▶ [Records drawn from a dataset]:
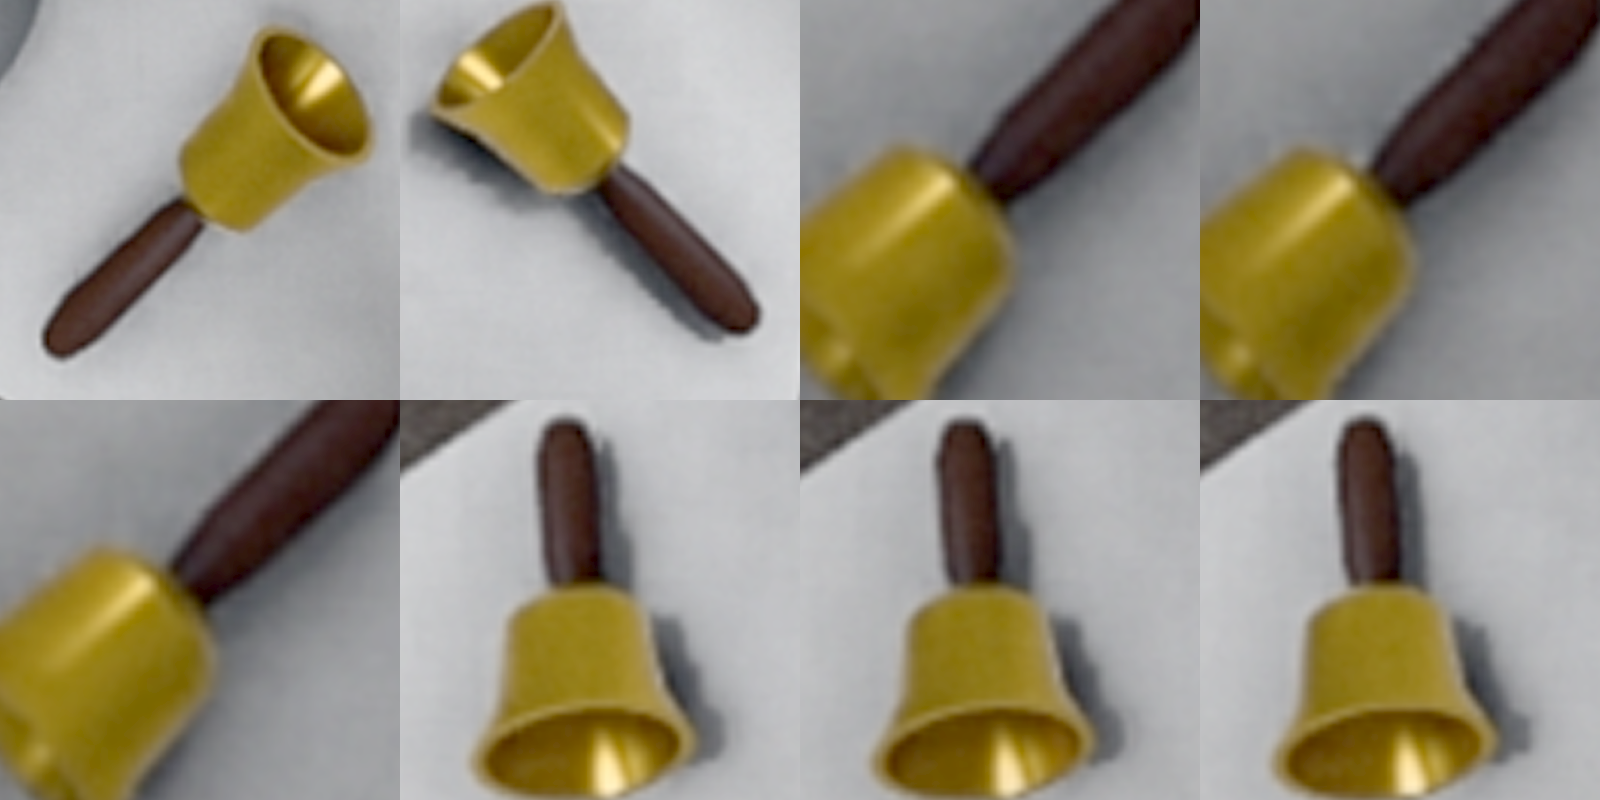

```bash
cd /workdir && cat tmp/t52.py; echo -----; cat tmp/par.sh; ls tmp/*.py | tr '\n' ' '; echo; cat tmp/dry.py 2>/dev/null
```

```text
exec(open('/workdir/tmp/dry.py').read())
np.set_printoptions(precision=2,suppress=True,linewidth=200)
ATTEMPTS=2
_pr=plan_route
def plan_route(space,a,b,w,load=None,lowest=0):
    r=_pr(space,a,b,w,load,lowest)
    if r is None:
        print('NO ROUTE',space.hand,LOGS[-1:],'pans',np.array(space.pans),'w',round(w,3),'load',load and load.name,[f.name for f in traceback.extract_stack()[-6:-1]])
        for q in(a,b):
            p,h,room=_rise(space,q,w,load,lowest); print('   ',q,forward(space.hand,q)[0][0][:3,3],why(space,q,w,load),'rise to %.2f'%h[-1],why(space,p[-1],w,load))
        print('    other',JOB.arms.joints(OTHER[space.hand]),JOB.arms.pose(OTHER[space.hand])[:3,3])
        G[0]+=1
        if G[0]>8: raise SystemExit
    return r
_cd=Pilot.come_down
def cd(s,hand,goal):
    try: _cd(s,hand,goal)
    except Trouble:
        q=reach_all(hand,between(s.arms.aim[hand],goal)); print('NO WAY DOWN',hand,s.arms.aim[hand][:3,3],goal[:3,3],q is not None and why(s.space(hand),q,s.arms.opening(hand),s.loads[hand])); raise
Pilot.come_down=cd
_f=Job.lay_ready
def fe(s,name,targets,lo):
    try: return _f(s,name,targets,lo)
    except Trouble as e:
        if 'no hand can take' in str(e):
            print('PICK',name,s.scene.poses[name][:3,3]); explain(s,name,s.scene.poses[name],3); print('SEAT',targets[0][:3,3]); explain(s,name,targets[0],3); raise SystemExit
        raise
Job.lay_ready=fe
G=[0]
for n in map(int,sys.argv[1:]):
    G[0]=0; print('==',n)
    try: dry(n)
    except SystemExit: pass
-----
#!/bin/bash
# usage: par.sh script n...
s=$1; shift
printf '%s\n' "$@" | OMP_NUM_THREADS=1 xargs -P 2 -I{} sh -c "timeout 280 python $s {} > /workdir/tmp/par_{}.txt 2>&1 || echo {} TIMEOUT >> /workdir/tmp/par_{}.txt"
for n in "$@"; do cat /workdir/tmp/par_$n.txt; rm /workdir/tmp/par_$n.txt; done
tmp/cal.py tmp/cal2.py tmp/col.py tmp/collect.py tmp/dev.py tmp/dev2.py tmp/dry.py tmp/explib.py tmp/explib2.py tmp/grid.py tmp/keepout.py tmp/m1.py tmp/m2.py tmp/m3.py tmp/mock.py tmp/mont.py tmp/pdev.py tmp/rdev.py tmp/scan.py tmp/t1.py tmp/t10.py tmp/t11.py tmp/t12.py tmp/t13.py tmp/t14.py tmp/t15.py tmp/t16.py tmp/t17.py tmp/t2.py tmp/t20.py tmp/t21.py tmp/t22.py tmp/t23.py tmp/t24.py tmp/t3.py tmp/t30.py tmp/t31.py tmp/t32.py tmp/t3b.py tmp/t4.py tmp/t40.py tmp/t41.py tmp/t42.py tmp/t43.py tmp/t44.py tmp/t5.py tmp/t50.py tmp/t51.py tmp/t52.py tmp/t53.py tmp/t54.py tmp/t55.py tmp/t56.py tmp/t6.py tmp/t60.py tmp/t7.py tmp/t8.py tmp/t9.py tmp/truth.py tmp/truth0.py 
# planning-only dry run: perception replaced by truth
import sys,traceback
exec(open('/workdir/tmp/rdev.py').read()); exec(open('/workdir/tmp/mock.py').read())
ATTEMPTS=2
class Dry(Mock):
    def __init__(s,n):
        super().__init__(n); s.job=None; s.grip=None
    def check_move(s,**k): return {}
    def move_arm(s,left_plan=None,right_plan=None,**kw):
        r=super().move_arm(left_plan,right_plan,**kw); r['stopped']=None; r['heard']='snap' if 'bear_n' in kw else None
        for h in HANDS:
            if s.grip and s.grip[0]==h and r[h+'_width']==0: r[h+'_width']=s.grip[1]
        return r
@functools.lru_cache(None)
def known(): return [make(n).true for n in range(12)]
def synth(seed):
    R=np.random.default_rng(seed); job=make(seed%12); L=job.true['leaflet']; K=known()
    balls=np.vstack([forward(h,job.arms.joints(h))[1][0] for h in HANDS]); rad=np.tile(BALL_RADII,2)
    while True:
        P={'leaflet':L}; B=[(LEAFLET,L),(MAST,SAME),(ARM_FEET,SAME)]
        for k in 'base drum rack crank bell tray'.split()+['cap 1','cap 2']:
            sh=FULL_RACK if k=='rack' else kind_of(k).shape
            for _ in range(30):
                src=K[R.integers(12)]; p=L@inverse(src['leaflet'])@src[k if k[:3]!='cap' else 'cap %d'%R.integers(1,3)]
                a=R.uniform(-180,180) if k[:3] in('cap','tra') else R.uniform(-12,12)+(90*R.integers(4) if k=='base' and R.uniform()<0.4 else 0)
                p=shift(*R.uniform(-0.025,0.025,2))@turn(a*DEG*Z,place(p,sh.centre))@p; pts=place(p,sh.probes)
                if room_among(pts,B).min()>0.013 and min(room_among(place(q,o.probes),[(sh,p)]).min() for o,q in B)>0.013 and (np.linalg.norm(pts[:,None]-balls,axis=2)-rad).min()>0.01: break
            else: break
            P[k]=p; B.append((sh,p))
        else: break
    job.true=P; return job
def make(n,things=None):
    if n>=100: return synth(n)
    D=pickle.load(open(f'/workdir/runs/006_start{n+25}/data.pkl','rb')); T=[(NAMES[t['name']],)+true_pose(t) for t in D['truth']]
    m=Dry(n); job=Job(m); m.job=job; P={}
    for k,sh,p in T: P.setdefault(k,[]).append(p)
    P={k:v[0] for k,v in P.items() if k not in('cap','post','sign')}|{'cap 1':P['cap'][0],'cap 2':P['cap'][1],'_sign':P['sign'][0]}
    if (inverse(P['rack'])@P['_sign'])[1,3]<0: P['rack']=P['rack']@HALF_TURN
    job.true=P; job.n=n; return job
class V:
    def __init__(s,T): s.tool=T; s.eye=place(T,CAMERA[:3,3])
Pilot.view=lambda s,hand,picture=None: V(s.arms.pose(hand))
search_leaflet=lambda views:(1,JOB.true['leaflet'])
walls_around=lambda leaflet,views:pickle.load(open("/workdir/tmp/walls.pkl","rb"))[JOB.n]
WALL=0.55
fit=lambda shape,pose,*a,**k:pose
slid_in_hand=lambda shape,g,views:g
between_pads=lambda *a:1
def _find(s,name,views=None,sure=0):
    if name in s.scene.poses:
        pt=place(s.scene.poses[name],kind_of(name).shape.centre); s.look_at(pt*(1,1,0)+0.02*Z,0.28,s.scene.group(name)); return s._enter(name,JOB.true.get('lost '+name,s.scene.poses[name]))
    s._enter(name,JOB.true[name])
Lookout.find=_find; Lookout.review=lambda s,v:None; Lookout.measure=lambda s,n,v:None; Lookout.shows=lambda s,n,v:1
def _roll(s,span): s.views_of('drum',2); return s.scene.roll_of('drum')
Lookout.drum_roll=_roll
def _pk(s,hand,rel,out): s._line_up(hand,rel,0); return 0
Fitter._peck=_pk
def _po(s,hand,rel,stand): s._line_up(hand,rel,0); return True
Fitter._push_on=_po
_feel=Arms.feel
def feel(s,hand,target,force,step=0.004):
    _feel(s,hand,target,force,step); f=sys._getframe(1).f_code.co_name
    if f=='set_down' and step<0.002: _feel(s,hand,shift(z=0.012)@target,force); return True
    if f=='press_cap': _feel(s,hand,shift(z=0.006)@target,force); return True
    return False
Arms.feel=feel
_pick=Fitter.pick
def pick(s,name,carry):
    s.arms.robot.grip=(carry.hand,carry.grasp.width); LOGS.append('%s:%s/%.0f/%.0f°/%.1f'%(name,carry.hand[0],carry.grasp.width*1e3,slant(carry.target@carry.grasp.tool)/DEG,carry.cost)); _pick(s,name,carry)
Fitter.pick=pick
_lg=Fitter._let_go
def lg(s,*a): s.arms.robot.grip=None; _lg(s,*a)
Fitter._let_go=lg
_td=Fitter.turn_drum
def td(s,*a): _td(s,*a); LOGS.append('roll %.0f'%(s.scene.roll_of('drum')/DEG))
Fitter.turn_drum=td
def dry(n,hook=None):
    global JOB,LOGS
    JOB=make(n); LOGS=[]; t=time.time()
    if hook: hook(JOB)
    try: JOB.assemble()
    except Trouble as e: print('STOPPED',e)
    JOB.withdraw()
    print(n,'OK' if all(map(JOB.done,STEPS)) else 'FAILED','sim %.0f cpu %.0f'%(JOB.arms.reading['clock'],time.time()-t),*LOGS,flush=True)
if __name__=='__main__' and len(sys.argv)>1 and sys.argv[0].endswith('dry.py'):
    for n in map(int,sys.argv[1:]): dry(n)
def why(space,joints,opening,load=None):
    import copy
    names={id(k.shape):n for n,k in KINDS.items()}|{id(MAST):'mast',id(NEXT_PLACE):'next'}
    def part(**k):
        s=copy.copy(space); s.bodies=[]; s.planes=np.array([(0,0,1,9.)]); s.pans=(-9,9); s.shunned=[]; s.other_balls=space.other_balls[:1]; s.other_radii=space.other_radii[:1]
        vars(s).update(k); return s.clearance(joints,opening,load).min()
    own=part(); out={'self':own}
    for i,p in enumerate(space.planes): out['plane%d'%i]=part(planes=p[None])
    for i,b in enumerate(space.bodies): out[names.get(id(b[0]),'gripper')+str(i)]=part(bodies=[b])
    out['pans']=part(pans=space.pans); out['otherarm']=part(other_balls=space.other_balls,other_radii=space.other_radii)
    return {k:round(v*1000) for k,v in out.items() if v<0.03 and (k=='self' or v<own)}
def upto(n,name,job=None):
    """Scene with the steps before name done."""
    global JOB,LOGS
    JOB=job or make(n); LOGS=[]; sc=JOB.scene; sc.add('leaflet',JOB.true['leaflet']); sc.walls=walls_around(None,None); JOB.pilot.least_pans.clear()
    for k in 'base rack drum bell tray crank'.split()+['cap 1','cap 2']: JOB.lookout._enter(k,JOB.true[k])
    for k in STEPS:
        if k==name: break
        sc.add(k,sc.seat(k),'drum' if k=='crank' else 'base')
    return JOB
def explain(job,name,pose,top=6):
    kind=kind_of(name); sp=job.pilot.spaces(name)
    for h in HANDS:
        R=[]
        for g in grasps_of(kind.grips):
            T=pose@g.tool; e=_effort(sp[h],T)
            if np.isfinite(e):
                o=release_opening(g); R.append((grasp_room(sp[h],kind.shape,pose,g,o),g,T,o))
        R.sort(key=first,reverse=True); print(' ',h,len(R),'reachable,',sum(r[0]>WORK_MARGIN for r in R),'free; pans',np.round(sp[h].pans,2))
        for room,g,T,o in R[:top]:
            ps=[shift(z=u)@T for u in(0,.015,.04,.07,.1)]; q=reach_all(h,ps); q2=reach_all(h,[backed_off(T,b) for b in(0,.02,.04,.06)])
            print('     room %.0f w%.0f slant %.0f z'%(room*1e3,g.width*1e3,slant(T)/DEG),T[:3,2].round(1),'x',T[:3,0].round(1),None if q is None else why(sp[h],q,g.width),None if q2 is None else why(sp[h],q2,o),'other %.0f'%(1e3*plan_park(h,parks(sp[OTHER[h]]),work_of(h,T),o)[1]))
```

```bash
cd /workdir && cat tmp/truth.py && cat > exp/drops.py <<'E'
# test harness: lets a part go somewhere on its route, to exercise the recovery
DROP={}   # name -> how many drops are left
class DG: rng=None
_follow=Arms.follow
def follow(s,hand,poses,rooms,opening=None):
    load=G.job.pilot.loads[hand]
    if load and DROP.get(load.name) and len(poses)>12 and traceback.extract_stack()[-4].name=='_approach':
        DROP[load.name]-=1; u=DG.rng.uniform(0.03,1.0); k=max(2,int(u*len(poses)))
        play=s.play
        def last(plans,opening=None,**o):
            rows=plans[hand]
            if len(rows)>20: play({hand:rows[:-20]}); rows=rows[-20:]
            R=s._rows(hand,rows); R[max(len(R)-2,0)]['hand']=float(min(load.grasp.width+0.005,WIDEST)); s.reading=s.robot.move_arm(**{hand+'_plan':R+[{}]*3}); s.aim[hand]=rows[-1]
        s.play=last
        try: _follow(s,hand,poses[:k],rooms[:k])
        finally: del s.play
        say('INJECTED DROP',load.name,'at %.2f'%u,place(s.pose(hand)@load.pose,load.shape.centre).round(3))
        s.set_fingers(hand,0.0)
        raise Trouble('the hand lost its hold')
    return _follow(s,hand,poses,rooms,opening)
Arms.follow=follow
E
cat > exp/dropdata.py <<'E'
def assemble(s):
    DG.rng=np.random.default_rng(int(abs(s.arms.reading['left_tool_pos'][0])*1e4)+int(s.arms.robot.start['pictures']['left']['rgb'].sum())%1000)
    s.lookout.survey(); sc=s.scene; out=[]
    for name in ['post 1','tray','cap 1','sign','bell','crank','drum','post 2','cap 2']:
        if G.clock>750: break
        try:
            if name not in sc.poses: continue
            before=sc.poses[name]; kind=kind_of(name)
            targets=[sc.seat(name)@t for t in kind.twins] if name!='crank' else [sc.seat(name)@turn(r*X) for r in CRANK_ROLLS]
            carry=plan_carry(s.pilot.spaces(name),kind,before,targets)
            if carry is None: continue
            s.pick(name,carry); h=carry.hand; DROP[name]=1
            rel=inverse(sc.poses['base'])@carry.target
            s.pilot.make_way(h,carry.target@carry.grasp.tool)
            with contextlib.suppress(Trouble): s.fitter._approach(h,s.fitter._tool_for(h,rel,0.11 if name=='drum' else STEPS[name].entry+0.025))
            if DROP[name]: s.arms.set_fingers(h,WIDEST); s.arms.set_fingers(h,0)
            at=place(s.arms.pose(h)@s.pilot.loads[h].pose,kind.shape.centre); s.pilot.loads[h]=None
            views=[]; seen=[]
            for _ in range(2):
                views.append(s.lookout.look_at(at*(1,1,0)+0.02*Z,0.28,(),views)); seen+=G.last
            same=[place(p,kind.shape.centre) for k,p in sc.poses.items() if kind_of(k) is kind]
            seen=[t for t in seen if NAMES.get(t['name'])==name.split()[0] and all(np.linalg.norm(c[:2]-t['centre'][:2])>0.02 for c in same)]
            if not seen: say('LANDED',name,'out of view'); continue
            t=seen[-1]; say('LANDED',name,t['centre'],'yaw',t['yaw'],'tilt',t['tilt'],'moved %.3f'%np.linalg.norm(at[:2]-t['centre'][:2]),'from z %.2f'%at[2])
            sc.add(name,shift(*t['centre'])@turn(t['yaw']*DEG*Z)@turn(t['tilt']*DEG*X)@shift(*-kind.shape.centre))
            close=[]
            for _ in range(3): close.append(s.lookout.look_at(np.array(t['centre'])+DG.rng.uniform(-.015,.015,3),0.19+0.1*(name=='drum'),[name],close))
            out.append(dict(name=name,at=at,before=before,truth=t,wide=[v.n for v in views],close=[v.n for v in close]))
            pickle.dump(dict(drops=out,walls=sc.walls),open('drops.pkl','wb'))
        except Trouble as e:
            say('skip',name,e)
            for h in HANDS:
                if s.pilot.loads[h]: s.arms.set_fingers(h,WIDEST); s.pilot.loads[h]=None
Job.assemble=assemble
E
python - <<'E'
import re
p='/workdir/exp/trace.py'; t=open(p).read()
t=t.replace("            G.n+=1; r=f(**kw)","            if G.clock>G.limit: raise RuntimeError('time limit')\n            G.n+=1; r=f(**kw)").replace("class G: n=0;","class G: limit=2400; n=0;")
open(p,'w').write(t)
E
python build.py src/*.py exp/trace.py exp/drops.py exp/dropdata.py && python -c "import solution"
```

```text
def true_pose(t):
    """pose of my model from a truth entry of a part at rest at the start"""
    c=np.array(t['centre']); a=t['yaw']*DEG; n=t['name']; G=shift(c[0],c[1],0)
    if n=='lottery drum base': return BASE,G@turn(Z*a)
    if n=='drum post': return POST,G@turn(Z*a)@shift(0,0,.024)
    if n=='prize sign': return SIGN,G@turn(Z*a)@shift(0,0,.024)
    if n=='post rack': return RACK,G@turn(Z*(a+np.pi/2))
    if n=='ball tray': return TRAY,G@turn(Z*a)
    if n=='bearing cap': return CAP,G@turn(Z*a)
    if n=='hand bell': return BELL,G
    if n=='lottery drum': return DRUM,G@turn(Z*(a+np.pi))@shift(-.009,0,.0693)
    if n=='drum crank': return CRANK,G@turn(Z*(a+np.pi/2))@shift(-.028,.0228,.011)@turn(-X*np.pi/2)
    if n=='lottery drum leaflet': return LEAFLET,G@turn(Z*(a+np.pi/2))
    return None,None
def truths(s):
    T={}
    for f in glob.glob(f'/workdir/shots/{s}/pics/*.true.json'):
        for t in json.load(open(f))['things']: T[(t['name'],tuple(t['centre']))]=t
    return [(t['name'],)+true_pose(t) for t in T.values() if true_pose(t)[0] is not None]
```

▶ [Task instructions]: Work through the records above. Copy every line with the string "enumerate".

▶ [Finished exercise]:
    for i,p in enumerate(space.planes): out['plane%d'%i]=part(planes=p[None])
    for i,b in enumerate(space.bodies): out[names.get(id(b[0]),'gripper')+str(i)]=part(bodies=[b])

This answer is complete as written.